Practical Ideas for Incorporating STEAM Concepts into Play
What if we could turn ordinary moments into extraordinary learning adventures? With a dash of creativity, we can infuse science, technology, engineering, art and maths concepts into children's play-based explorations.
No need for fancy gadgets or formal lessons - Simple interactive STEAM play allows children's natural curiosity to flourish and investigating concepts through real-life application builds critical thinking and problem-solving skills.
It also promotes development across domains including cognitive, fine motor, language, and social-emotional abilities.
In this post I reveal hands-on STEAM activity ideas that will spark young children's natural curiosity and motivation to learn - and they won’t take you ages to set up or require you to buy expensive materials!
Let’s take a look at just some of the possibilities I’ve gathered for you to try - I’ve included a little something for everyone, no matter the children’s age group, the type of early education setting or the budget you have for materials.
Keep in mind that not all of the ideas I’m sharing with you are suitable for every child or educator…YOU know the developmental stage and interests of your children the best so please keep that in mind when choosing activities.
Ready for some inspiration? Let’s dive in…

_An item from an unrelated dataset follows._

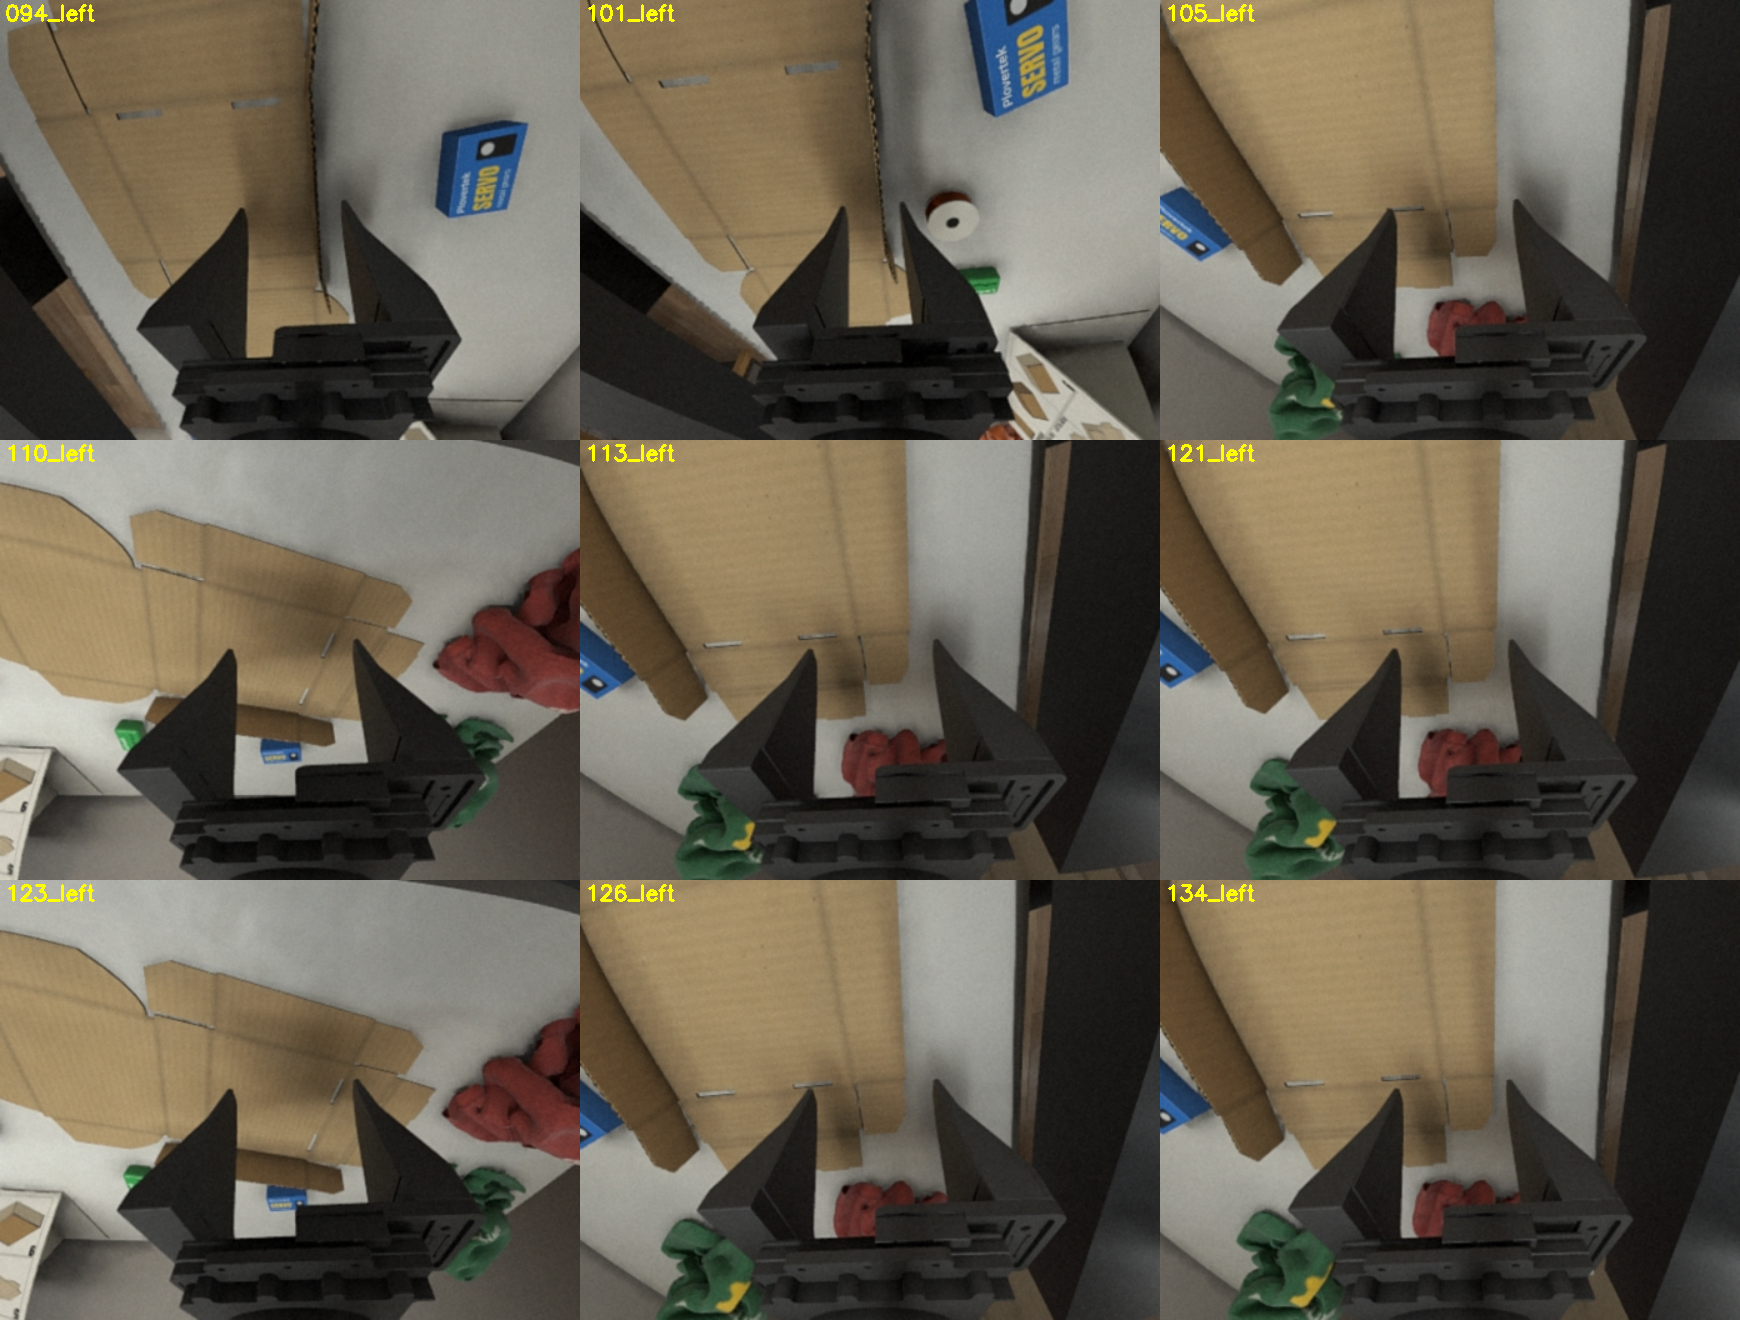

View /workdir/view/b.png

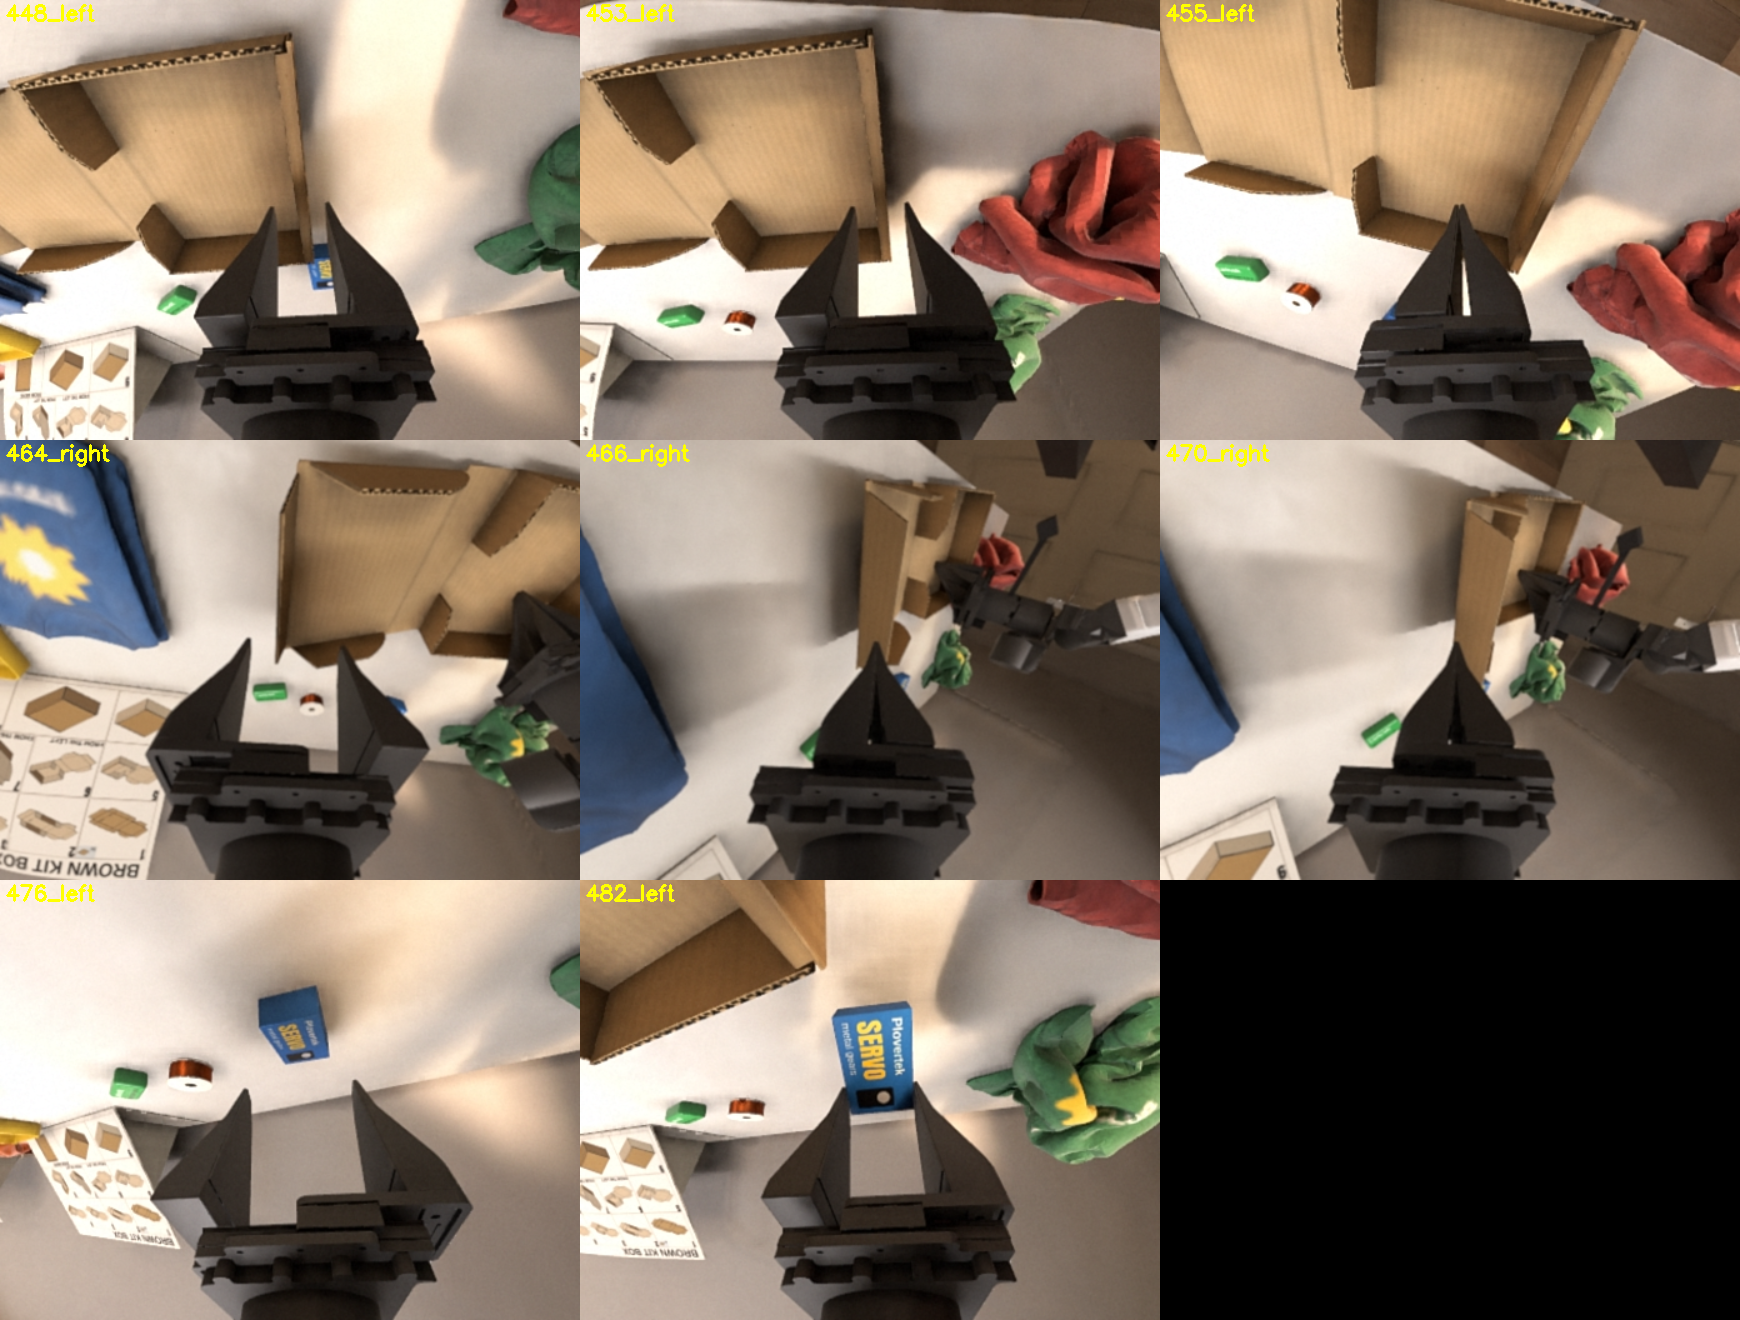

Playful Science Discoveries Await
Outdoor explorations, gardening activities, and hands-on science experiments ignite curiosity. Here are a few simple but engaging ways educators can foster scientific inquiry for young children:
Exploring Nature Through A STEAM lens...
Go on a walk in your outdoor area and observe creatures and plants up close. Show children how to photograph natural finds that capture their attention. Use books later to identify these treasures and learn more together.
- 2Provide shovels, sifters and digging tools for excavating sand and dirt. Magnifying glasses reveal an unseen world of rocks, sticks, leaves and bugs.
- 3Plant bean or marigold seeds and track growth on a chart. Monitor changes and discuss what sprouting plants need to thrive. Eat edible plants together.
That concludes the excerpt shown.